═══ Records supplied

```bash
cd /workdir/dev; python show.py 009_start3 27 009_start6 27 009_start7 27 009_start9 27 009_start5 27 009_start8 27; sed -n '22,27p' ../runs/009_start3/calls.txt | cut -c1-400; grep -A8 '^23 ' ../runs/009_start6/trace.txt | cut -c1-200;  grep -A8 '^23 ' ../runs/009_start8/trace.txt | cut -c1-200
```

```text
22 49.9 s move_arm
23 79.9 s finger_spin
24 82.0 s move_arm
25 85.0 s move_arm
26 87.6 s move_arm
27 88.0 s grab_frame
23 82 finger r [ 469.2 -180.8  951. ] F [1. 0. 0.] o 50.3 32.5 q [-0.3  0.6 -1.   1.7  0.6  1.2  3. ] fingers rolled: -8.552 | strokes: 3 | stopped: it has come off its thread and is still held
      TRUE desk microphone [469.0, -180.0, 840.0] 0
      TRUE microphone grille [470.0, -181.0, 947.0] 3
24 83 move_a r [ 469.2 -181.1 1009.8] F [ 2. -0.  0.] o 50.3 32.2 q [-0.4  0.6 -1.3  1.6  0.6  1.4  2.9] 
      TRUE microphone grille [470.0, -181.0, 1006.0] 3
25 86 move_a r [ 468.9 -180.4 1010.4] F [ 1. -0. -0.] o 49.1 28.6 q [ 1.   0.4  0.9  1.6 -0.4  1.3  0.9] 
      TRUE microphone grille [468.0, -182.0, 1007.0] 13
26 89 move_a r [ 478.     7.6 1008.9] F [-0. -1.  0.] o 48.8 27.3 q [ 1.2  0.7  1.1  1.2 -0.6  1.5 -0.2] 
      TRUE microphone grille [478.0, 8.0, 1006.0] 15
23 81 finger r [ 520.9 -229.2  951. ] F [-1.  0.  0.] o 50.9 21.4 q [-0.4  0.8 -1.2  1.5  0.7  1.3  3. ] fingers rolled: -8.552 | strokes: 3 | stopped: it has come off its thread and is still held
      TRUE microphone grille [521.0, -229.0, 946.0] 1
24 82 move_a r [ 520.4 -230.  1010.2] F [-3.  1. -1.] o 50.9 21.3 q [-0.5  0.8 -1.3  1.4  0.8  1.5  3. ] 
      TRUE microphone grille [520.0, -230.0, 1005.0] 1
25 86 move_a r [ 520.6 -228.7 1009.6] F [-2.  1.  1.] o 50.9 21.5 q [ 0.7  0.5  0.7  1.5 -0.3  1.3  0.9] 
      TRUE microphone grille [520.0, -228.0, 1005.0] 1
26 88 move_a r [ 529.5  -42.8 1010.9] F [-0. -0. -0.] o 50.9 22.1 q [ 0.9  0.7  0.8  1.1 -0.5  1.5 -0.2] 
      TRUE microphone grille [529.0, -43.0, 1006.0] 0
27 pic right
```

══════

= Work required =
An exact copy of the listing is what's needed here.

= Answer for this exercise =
```bash
cd /workdir/dev; python show.py 009_start3 27 009_start6 27 009_start7 27 009_start9 27 009_start5 27 009_start8 27; sed -n '22,27p' ../runs/009_start3/calls.txt | cut -c1-400; grep -A8 '^23 ' ../runs/009_start6/trace.txt | cut -c1-200;  grep -A8 '^23 ' ../runs/009_start8/trace.txt | cut -c1-200
```

```text
22 49.9 s move_arm
23 79.9 s finger_spin
24 82.0 s move_arm
25 85.0 s move_arm
26 87.6 s move_arm
27 88.0 s grab_frame
23 82 finger r [ 469.2 -180.8  951. ] F [1. 0. 0.] o 50.3 32.5 q [-0.3  0.6 -1.   1.7  0.6  1.2  3. ] fingers rolled: -8.552 | strokes: 3 | stopped: it has come off its thread and is still held
      TRUE desk microphone [469.0, -180.0, 840.0] 0
      TRUE microphone grille [470.0, -181.0, 947.0] 3
24 83 move_a r [ 469.2 -181.1 1009.8] F [ 2. -0.  0.] o 50.3 32.2 q [-0.4  0.6 -1.3  1.6  0.6  1.4  2.9] 
      TRUE microphone grille [470.0, -181.0, 1006.0] 3
25 86 move_a r [ 468.9 -180.4 1010.4] F [ 1. -0. -0.] o 49.1 28.6 q [ 1.   0.4  0.9  1.6 -0.4  1.3  0.9] 
      TRUE microphone grille [468.0, -182.0, 1007.0] 13
26 89 move_a r [ 478.     7.6 1008.9] F [-0. -1.  0.] o 48.8 27.3 q [ 1.2  0.7  1.1  1.2 -0.6  1.5 -0.2] 
      TRUE microphone grille [478.0, 8.0, 1006.0] 15
23 81 finger r [ 520.9 -229.2  951. ] F [-1.  0.  0.] o 50.9 21.4 q [-0.4  0.8 -1.2  1.5  0.7  1.3  3. ] fingers rolled: -8.552 | strokes: 3 | stopped: it has come off its thread and is still held
      TRUE microphone grille [521.0, -229.0, 946.0] 1
24 82 move_a r [ 520.4 -230.  1010.2] F [-3.  1. -1.] o 50.9 21.3 q [-0.5  0.8 -1.3  1.4  0.8  1.5  3. ] 
      TRUE microphone grille [520.0, -230.0, 1005.0] 1
25 86 move_a r [ 520.6 -228.7 1009.6] F [-2.  1.  1.] o 50.9 21.5 q [ 0.7  0.5  0.7  1.5 -0.3  1.3  0.9] 
      TRUE microphone grille [520.0, -228.0, 1005.0] 1
26 88 move_a r [ 529.5  -42.8 1010.9] F [-0. -0. -0.] o 50.9 22.1 q [ 0.9  0.7  0.8  1.1 -0.5  1.5 -0.2] 
      TRUE microphone grille [529.0, -43.0, 1006.0] 0
27 pic right
```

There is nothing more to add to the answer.